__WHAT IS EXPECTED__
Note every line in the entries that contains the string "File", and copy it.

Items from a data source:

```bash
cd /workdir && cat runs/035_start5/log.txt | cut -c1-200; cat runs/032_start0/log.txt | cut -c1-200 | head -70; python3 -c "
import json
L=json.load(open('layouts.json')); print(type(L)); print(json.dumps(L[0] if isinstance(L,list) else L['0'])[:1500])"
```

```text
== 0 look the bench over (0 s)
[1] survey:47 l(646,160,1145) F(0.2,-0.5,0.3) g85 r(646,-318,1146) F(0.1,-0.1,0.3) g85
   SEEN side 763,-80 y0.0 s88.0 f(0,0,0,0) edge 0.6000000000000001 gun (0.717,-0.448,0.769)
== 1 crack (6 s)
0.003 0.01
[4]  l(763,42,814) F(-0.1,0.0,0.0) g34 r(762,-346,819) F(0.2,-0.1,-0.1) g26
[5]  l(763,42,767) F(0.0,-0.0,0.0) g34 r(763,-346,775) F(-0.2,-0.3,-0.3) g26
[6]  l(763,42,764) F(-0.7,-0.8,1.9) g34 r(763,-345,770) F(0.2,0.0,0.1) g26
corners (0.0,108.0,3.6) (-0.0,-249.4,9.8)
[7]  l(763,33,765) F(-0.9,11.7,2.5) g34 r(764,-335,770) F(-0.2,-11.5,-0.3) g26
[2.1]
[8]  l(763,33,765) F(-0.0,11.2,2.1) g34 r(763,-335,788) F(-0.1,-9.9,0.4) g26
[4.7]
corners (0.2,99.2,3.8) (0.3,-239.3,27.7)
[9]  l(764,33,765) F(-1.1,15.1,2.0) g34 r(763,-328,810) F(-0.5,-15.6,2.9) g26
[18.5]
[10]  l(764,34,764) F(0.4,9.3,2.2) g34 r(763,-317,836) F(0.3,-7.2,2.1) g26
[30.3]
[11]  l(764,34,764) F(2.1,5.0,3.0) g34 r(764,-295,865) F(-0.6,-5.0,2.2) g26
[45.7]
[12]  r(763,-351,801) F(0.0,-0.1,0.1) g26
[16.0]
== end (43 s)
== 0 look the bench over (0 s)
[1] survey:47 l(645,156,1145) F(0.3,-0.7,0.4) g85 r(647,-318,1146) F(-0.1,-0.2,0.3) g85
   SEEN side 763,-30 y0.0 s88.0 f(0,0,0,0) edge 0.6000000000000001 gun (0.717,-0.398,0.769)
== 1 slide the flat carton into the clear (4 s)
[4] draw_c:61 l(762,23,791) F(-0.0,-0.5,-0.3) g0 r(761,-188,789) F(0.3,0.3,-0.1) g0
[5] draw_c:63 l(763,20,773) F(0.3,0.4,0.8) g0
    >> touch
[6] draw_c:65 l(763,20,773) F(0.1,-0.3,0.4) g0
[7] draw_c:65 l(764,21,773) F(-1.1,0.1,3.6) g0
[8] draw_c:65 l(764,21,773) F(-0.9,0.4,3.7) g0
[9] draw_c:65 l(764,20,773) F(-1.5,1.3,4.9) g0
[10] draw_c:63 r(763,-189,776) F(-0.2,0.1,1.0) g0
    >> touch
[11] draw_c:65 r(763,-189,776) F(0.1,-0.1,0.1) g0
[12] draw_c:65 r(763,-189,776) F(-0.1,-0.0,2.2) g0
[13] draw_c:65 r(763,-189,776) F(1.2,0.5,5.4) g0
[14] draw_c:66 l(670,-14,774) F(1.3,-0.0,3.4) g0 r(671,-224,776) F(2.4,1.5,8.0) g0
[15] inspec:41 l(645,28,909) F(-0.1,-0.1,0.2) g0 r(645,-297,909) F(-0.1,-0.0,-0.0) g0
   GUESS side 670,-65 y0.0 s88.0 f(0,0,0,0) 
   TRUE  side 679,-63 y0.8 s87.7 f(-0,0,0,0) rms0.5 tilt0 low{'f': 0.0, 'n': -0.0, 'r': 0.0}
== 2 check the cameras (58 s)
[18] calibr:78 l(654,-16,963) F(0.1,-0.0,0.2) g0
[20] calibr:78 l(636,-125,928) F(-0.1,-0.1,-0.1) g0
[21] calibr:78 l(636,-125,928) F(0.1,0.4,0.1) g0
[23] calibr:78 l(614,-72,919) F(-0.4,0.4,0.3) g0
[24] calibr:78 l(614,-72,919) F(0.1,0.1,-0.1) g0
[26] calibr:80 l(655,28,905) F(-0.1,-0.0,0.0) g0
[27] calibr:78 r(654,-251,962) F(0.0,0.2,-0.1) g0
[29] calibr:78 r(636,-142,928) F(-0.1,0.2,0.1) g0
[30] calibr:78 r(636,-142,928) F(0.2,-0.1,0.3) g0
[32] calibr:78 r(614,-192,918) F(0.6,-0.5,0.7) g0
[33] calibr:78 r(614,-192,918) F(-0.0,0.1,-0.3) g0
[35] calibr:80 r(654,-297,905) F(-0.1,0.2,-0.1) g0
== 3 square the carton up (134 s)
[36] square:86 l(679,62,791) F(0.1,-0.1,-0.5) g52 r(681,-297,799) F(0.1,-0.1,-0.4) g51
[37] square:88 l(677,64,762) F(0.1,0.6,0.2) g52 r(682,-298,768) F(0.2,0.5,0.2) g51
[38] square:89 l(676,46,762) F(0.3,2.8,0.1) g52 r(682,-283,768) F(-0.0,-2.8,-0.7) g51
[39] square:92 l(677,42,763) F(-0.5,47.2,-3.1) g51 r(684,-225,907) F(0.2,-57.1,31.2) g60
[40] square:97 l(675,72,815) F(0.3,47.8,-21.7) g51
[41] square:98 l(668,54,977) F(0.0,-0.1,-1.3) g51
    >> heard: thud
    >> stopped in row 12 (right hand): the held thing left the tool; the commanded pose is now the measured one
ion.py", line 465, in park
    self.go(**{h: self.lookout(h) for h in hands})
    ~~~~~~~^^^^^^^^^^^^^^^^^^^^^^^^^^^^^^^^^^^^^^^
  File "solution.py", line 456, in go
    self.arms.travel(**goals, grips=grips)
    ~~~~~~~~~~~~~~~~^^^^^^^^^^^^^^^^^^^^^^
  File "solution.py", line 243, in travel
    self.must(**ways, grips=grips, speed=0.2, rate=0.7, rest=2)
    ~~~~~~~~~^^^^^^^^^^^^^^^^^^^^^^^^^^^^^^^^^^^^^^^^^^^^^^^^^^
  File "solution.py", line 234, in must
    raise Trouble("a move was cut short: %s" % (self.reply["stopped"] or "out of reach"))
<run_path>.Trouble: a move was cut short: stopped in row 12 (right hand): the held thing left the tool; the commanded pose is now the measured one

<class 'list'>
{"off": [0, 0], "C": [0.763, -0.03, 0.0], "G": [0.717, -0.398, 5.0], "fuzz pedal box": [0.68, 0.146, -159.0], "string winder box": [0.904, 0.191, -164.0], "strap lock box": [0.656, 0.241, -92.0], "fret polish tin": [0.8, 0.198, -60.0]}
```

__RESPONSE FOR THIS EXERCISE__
  File "solution.py", line 456, in go
  File "solution.py", line 243, in travel
  File "solution.py", line 234, in must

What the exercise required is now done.